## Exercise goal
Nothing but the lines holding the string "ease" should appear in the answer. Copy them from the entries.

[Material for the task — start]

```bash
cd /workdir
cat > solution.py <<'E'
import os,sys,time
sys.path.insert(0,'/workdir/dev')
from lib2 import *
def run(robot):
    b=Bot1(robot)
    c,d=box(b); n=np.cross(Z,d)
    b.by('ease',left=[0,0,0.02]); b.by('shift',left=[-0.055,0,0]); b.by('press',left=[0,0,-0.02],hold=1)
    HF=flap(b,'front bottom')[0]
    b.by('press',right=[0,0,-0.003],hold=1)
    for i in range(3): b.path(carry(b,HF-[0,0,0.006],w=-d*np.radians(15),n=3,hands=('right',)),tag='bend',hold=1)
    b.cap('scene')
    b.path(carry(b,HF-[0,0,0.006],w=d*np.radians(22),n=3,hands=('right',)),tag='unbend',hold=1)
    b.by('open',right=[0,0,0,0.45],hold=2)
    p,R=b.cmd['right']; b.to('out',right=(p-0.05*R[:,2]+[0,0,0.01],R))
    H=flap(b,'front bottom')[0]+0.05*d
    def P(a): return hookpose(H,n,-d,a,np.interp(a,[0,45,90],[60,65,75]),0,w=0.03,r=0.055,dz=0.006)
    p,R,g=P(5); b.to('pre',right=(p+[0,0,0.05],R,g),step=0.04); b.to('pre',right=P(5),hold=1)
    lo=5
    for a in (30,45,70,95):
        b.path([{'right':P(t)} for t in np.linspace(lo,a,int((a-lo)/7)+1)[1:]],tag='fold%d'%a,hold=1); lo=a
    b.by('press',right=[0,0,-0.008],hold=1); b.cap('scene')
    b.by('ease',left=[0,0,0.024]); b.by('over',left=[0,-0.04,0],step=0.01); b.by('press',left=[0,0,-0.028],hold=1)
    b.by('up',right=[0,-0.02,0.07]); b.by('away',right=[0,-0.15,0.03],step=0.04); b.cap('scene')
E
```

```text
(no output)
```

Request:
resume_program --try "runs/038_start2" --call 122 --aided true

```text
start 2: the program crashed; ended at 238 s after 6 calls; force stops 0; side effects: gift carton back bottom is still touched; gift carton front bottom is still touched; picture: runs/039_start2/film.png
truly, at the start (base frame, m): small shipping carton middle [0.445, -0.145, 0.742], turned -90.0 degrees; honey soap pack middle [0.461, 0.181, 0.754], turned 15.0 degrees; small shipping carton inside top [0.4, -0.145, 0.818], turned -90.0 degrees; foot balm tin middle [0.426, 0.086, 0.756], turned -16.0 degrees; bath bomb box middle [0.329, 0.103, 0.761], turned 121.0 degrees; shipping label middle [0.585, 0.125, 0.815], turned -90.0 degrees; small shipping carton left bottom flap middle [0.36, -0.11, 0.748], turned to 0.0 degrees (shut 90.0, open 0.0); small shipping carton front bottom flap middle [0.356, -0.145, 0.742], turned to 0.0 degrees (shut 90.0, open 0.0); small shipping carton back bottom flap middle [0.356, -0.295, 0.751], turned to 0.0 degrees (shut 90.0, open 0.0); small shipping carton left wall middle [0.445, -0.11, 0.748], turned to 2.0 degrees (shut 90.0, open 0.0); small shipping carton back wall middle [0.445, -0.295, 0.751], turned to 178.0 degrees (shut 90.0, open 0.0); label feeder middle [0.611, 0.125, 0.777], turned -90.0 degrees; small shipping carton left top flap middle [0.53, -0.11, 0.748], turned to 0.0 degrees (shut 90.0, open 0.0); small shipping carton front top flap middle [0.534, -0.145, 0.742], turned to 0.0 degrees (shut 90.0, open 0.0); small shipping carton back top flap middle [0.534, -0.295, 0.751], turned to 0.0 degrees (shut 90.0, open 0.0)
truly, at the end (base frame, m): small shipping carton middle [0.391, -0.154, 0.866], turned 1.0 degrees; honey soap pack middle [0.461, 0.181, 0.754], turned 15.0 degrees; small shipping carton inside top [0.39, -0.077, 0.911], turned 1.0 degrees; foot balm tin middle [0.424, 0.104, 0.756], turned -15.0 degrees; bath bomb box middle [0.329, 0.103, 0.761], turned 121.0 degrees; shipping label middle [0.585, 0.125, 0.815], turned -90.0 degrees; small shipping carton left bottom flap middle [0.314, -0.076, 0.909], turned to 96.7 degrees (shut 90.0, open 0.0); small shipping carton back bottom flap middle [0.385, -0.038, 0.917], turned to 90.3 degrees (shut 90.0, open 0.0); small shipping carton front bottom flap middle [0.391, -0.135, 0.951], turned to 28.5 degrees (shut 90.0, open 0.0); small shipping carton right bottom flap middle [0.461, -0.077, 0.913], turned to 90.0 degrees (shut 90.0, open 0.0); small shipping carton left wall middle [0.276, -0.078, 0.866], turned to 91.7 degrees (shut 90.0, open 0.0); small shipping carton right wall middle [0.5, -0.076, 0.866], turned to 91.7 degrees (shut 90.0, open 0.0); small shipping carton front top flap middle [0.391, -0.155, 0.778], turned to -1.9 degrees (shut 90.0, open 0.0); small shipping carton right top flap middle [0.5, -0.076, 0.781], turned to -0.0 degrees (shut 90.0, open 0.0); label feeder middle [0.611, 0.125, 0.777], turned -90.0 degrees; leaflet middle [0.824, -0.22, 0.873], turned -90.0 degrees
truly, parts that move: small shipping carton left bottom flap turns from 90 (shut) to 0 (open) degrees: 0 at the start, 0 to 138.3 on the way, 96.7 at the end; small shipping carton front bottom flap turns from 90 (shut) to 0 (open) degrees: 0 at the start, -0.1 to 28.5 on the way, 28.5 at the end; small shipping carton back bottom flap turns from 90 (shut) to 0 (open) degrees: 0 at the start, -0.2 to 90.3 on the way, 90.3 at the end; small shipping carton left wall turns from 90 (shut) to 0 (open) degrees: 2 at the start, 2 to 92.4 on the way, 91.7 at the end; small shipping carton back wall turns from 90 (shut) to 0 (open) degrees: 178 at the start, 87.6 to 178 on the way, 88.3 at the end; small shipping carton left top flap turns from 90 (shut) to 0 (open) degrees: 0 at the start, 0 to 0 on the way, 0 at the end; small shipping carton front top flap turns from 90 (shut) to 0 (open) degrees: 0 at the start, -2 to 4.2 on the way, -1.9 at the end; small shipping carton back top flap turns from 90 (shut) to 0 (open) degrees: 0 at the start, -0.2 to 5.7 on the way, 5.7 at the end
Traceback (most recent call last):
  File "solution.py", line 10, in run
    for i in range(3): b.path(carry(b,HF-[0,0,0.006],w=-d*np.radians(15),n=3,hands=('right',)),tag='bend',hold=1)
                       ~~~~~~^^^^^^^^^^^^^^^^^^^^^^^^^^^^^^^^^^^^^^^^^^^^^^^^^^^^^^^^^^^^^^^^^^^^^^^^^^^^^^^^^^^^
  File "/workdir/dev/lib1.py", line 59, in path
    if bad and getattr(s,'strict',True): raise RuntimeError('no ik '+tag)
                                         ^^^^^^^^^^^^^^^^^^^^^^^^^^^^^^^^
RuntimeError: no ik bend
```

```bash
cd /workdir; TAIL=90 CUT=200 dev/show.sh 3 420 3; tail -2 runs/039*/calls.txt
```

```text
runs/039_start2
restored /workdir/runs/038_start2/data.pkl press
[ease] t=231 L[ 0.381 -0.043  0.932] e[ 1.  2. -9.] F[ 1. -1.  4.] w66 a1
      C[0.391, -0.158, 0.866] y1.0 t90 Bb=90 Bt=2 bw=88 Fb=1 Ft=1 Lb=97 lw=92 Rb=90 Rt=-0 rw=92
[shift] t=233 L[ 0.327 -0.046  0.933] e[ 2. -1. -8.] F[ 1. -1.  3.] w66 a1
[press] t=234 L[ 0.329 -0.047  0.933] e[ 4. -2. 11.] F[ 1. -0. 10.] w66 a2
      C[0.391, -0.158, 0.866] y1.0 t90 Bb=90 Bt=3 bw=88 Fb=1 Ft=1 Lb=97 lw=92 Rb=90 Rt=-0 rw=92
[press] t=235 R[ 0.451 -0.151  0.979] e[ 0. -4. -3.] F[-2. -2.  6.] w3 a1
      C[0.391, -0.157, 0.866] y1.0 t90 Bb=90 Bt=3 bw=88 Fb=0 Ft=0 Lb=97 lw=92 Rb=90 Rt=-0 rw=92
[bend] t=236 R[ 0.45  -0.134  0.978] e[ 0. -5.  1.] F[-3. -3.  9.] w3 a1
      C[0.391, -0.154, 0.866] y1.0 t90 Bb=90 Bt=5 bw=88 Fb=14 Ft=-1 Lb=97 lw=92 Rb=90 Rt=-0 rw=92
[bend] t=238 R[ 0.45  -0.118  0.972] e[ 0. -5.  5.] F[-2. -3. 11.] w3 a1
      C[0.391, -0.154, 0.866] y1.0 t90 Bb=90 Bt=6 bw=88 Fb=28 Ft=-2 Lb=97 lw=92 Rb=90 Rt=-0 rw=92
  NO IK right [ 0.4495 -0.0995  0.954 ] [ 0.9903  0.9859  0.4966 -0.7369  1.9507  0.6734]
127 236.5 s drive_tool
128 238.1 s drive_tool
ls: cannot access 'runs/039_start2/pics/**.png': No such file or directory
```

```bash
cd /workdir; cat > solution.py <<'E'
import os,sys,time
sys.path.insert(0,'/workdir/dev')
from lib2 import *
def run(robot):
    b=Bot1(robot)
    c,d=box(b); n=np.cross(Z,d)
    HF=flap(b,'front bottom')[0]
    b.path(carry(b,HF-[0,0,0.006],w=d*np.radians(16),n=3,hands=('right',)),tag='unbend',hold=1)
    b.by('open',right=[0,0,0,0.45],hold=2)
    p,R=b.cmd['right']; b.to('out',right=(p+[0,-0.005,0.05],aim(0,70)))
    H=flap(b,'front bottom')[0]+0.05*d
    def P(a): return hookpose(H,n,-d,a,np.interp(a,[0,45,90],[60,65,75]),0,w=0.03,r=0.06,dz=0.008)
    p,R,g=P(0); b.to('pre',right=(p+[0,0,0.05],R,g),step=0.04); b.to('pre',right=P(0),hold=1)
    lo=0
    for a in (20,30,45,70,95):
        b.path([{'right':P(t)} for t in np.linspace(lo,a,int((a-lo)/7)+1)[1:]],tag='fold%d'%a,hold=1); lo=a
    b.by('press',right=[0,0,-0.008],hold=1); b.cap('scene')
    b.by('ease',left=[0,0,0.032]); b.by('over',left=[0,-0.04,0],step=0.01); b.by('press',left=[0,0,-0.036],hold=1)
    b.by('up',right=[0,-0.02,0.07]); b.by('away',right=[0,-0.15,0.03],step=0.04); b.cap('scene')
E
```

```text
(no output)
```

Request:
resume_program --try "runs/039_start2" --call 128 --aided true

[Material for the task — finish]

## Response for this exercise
    b.by('ease',left=[0,0,0.02]); b.by('shift',left=[-0.055,0,0]); b.by('press',left=[0,0,-0.02],hold=1)
    b.by('ease',left=[0,0,0.024]); b.by('over',left=[0,-0.04,0],step=0.01); b.by('press',left=[0,0,-0.028],hold=1)
[ease] t=231 L[ 0.381 -0.043  0.932] e[ 1.  2. -9.] F[ 1. -1.  4.] w66 a1
    b.by('ease',left=[0,0,0.032]); b.by('over',left=[0,-0.04,0],step=0.01); b.by('press',left=[0,0,-0.036],hold=1)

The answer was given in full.